A manifestação mais perigosa da doença é o sangramento cerebral. No entanto, a MAV também pode se manifestar por meio de crises epilépticas, dores de cabeça, alterações visuais, perda de movimentos de um lado do corpo e alterações na sensibilidade. Alguns sintomas se assemelham aos de AVC.

A boa notícia é que, se a doença for diagnosticada precocemente, a malformação pode ser removida por meio de uma cirurgia, antes que a doença se manifeste. “O prognóstico é muito melhor para o paciente, principalmente em se tratando de patologias vasculares que se rompem e podem deixar sequelas importantes”, afirma o médico, que cuidou de Débora.

A doença tem uma afinidade pela madrugada. Durante o sono, a postura horizontal reduz o retorno venoso do sangue, congestionando as veias cerebrais. O ronco e a apneia do sono, que podem aumentar os níveis de dióxido de carbono no cérebro, também desempenham um papel na vasodilatação cerebral. Esses fatores podem contribuir para o rompimento de uma MAV durante a noite.

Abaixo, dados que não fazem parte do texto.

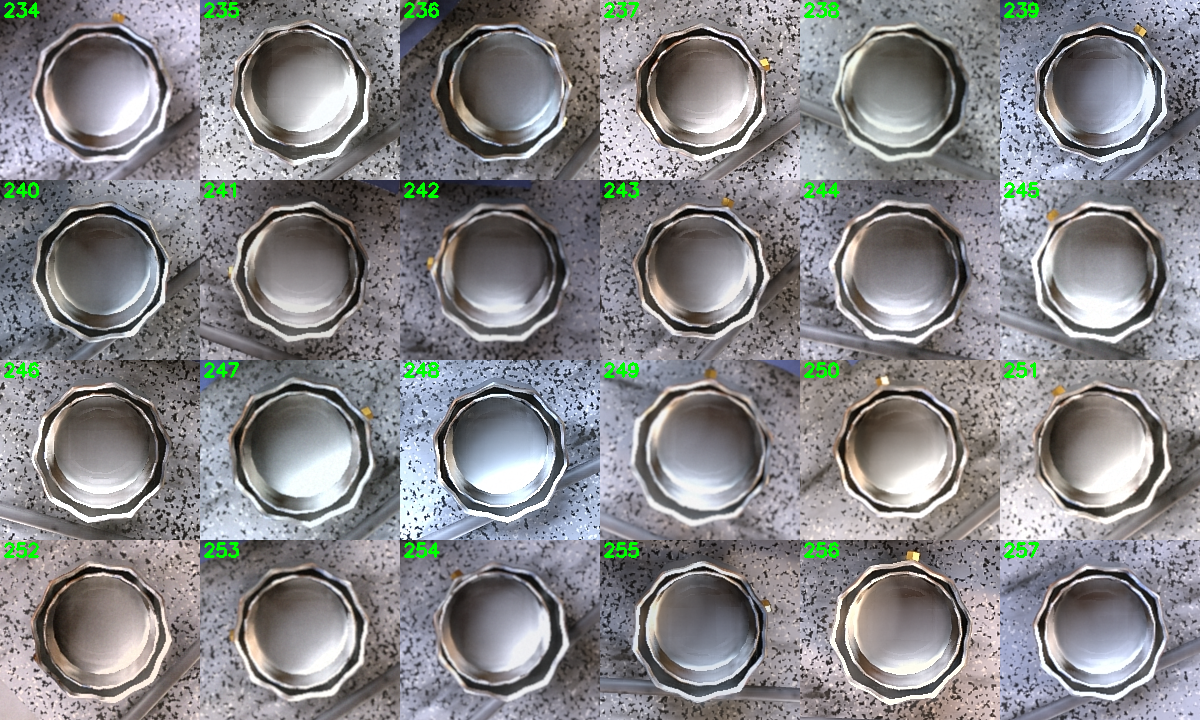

Segundo Feres Chaddad, a cirurgia é o melhor tratamento para a enfermidade. Porém, ela nem sempre é viável, pois pode acarretar mais riscos do que benefícios. As MAVs podem estar localizadas em áreas do cérebro consideradas nobres, que controlam funções como movimento, visão, memória e fala. Em outros casos, elas estão em locais que não causam sintomas clínicos. Além da operação, tratamentos incluem embolização e radiocirurgia.

Para o médico, exames de imagem do cérebro deveriam ser incluídos em protocolos de rastreamento regulares, a fim de detectar precocemente condições como a MAV. “Isso não apenas melhora a qualidade de vida dos pacientes, mas também reduz o impacto social e econômico daquela pessoa a longo prazo”, diz.